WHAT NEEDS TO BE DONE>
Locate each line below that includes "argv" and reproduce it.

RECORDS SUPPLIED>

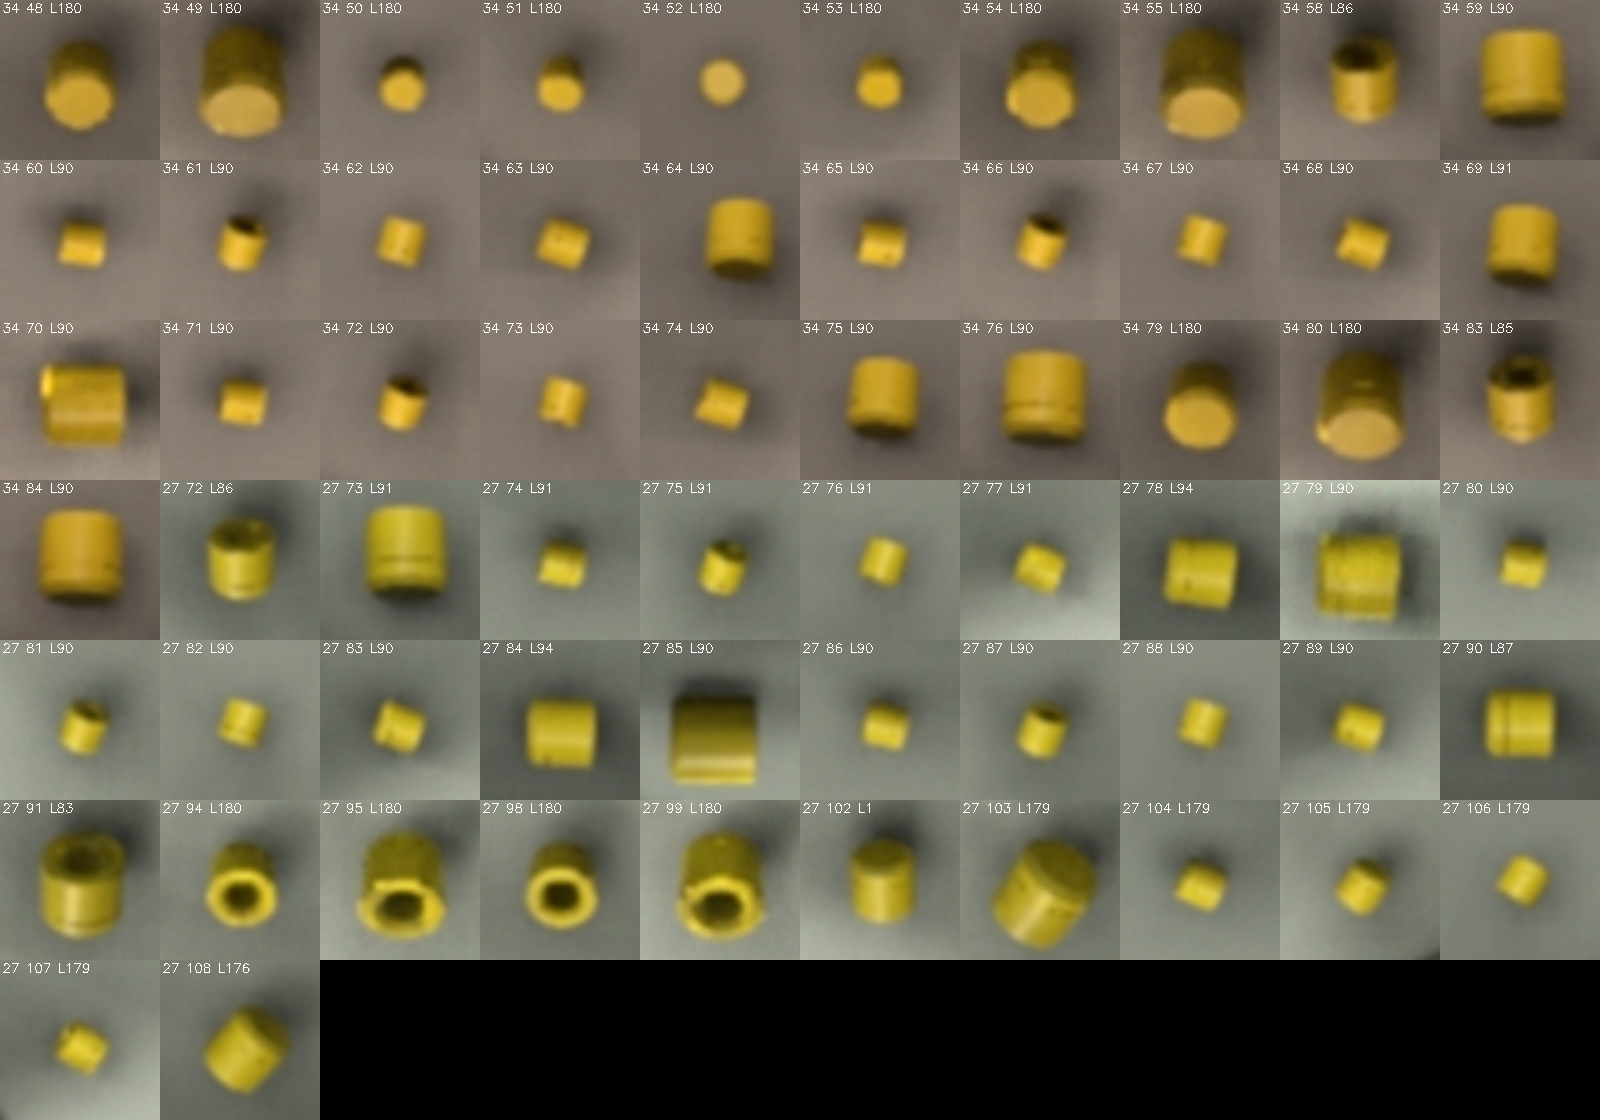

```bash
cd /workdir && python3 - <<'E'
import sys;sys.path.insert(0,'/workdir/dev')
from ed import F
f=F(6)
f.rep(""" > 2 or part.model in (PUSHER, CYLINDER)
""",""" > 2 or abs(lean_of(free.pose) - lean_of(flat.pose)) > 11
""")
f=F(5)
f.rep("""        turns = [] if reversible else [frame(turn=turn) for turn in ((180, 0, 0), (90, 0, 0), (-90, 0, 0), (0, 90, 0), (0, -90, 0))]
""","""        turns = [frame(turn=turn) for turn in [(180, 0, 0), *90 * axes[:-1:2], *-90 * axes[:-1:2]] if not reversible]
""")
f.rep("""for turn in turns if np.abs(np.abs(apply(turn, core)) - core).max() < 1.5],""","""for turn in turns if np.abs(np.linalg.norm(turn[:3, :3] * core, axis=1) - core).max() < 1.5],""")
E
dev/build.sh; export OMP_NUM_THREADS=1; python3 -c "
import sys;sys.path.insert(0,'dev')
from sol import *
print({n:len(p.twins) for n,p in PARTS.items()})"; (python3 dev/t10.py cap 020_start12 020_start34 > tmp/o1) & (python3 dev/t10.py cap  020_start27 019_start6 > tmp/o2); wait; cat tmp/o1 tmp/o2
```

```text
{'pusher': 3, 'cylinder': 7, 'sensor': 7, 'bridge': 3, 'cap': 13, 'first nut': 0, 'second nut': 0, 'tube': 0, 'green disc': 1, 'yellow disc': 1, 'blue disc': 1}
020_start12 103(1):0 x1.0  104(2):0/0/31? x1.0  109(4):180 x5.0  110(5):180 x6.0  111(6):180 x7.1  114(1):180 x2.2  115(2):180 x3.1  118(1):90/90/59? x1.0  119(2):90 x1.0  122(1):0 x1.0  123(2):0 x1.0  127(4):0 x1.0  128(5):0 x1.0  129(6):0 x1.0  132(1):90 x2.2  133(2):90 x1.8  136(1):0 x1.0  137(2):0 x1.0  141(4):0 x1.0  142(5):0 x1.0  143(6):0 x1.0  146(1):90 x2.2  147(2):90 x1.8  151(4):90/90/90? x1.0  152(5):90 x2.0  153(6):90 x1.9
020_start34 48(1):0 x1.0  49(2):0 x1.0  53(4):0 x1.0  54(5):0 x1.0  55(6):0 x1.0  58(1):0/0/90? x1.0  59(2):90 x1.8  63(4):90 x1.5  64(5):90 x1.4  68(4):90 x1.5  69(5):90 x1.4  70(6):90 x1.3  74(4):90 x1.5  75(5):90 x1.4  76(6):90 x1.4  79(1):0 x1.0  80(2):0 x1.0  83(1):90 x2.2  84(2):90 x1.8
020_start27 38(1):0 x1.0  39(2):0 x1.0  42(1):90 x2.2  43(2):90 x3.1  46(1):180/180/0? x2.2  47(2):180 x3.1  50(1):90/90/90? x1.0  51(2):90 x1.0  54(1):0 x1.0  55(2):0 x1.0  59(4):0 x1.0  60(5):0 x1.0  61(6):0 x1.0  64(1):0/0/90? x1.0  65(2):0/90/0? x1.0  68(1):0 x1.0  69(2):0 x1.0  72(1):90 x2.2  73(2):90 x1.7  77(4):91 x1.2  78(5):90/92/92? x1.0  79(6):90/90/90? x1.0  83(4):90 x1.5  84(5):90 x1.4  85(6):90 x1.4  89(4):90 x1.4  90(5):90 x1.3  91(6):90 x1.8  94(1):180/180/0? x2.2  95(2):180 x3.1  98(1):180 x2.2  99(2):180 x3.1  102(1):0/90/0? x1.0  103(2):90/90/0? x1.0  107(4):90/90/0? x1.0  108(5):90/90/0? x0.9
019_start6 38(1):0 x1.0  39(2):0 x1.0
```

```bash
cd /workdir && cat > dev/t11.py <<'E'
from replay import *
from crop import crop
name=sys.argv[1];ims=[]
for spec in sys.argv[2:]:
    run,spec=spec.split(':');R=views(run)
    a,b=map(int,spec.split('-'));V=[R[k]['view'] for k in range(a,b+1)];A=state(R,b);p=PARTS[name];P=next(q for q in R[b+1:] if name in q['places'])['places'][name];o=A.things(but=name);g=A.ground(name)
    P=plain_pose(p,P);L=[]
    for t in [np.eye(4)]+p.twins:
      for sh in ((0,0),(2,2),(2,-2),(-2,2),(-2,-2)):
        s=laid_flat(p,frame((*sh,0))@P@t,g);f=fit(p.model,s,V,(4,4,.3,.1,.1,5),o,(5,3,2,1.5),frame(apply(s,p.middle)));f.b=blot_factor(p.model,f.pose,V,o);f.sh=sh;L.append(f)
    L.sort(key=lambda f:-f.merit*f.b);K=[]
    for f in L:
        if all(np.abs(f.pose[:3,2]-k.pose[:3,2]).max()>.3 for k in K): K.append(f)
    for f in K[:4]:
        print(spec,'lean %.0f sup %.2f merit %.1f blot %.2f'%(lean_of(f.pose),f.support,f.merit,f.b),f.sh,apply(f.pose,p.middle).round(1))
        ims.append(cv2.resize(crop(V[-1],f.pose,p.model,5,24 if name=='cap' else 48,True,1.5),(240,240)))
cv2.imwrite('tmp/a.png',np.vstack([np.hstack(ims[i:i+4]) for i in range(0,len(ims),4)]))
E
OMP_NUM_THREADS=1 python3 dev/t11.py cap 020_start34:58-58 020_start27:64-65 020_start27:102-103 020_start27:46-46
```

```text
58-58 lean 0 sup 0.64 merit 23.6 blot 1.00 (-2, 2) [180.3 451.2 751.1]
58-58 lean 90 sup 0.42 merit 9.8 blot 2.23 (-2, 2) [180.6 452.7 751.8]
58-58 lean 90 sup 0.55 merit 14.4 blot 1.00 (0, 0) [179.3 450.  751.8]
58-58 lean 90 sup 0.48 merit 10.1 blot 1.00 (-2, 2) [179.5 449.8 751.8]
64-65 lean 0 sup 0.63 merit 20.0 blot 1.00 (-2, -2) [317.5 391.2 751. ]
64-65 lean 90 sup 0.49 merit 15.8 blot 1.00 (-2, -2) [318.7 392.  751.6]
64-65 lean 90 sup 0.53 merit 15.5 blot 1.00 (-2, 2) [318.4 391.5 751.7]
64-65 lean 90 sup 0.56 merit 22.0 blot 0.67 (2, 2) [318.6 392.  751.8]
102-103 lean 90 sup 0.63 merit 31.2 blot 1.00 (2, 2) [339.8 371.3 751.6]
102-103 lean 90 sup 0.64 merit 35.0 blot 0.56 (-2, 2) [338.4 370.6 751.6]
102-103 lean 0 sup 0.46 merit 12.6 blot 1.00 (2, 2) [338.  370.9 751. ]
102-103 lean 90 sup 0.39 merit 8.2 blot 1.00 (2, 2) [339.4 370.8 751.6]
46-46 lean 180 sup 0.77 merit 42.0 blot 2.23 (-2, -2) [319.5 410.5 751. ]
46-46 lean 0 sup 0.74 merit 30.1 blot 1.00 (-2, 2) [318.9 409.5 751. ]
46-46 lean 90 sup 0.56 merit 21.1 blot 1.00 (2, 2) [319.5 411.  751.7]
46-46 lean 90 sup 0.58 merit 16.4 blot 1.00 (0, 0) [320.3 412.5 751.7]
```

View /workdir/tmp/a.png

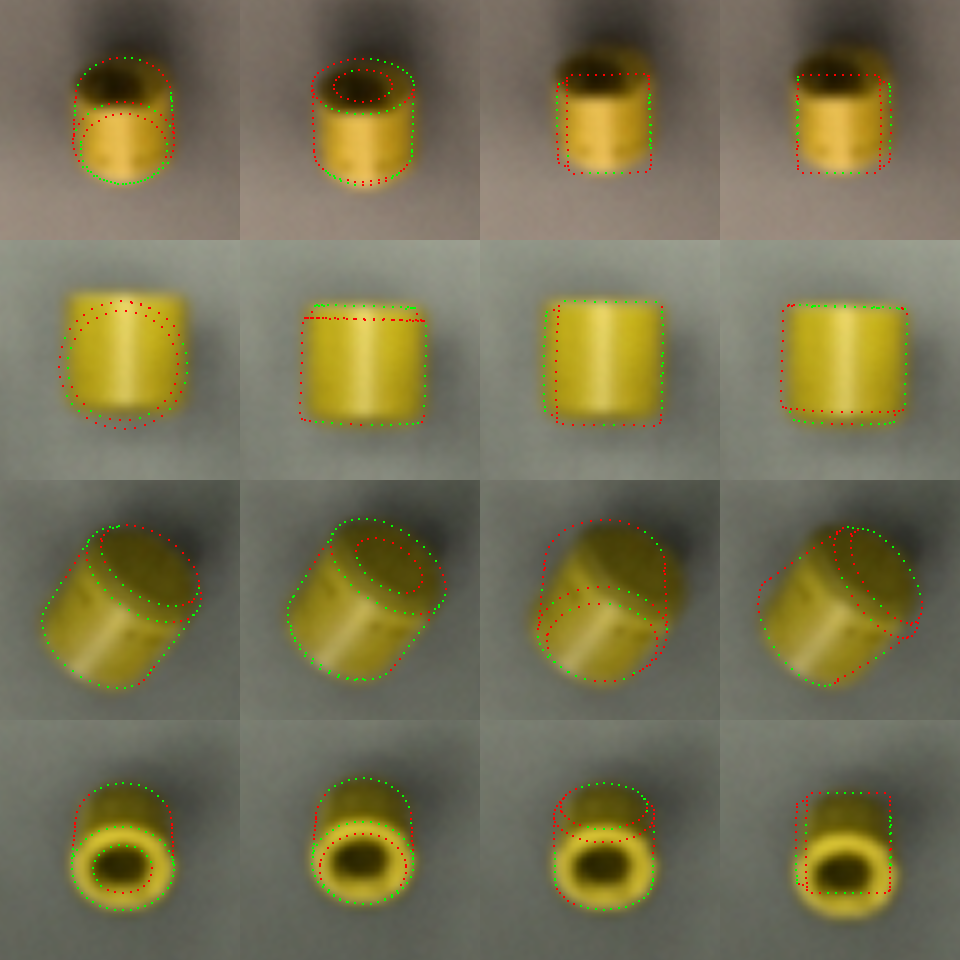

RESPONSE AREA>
name=sys.argv[1];ims=[]
for spec in sys.argv[2:]:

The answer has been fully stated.